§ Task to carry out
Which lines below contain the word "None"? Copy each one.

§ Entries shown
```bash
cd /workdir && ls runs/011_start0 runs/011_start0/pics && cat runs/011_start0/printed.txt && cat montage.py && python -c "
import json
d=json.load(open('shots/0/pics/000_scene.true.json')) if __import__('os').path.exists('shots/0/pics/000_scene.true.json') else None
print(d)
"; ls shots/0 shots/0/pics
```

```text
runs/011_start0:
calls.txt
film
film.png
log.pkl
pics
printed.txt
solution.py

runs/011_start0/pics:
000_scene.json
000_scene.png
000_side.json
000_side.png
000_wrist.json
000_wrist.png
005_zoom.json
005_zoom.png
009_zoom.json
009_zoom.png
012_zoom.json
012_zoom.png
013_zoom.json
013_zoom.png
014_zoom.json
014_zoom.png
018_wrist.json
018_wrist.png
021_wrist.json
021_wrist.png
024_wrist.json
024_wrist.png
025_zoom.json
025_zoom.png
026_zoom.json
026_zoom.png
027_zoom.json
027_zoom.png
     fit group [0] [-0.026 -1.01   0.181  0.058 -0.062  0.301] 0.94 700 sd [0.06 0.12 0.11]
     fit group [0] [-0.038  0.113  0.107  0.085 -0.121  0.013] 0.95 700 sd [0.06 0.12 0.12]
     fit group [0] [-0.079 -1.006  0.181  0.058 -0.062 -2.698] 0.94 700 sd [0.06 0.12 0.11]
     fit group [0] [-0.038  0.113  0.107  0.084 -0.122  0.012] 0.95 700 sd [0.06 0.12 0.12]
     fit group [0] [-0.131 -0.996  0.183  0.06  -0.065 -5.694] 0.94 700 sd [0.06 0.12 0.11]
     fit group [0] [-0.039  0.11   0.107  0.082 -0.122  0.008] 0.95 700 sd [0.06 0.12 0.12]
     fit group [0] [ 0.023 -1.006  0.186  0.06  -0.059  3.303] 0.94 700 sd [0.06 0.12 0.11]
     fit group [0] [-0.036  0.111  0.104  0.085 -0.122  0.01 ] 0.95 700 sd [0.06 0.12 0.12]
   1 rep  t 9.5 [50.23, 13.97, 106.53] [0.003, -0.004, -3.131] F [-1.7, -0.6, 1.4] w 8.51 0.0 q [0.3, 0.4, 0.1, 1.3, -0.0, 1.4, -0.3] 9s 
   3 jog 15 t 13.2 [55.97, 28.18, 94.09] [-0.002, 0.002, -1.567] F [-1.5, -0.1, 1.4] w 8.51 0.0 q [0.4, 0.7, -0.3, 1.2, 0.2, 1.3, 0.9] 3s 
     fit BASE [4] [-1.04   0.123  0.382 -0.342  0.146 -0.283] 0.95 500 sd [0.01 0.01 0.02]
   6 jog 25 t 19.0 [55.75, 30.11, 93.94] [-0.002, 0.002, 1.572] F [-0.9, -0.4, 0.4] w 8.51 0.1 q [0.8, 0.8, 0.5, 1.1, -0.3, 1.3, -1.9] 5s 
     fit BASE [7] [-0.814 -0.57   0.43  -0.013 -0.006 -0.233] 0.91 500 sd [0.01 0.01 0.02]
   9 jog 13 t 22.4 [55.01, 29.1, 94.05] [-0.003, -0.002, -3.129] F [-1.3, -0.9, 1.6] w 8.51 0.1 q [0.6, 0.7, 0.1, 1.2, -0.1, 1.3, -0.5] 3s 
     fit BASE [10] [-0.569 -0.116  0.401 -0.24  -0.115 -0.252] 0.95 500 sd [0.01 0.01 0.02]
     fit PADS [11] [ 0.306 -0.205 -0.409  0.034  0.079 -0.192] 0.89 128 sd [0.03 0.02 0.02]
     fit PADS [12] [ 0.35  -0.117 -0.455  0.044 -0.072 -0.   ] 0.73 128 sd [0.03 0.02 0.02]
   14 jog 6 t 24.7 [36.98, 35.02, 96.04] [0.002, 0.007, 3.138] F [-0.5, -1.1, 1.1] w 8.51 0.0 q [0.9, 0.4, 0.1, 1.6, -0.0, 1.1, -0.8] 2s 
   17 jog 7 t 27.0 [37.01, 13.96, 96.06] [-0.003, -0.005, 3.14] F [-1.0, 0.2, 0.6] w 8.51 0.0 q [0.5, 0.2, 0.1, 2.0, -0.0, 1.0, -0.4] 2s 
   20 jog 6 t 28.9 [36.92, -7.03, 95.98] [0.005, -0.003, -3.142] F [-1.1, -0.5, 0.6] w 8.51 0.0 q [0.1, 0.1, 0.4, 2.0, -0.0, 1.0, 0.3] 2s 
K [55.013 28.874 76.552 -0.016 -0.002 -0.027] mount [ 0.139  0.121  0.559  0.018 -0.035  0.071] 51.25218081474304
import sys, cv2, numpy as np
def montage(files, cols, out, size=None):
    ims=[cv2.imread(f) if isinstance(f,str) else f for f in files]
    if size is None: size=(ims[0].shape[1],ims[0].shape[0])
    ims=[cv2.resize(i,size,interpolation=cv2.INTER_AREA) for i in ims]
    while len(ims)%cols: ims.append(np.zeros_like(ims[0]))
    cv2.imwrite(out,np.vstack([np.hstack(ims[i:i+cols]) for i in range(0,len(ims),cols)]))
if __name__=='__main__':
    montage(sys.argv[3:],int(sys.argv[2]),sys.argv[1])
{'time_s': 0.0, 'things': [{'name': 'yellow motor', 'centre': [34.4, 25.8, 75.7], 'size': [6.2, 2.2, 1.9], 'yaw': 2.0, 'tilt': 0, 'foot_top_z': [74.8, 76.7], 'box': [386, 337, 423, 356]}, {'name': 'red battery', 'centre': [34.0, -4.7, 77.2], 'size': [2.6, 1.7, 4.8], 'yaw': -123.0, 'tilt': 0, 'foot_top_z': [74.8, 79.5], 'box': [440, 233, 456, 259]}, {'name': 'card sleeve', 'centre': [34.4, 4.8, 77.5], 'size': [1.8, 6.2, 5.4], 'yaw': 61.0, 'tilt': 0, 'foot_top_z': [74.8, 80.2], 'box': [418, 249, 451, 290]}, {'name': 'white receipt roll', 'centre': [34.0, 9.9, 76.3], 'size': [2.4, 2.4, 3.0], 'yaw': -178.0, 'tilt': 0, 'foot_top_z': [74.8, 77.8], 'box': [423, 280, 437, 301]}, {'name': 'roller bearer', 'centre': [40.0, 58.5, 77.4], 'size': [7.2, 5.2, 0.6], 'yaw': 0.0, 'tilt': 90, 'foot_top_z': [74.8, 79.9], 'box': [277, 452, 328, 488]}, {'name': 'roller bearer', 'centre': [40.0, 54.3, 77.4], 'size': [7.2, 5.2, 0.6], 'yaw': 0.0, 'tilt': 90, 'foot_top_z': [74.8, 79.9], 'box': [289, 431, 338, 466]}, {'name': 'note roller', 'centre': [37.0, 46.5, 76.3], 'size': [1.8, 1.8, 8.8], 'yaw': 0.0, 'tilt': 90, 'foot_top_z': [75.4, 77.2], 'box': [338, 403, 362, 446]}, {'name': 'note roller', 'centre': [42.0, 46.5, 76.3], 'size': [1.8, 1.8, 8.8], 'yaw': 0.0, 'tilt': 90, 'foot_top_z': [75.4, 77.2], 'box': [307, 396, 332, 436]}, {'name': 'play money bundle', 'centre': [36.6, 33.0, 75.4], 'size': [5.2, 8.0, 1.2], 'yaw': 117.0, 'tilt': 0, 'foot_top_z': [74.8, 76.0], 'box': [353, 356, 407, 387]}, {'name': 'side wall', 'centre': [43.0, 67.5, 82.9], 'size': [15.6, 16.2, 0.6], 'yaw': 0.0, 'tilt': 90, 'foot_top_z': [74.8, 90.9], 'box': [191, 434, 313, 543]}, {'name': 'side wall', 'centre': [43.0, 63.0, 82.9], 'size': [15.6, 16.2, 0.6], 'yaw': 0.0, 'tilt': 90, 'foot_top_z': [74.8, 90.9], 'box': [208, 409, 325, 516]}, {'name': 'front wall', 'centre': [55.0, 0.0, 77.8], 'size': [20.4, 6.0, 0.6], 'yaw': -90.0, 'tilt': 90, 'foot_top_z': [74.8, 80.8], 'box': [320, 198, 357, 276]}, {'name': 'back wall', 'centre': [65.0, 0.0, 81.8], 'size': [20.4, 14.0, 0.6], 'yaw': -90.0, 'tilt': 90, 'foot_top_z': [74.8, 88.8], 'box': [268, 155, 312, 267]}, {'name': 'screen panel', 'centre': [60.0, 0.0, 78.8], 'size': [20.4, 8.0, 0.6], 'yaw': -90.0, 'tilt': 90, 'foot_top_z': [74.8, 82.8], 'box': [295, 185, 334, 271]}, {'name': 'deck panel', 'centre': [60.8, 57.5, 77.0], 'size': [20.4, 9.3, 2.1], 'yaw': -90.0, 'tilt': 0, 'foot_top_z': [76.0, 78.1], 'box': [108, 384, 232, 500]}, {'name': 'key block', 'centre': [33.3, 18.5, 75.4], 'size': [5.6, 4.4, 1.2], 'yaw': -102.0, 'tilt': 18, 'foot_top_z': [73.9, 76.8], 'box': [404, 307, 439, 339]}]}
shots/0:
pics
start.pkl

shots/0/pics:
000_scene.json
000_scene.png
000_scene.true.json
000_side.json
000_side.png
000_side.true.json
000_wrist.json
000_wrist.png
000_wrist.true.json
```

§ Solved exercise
d=json.load(open('shots/0/pics/000_scene.true.json')) if __import__('os').path.exists('shots/0/pics/000_scene.true.json') else None
def montage(files, cols, out, size=None):
    if size is None: size=(ims[0].shape[1],ims[0].shape[0])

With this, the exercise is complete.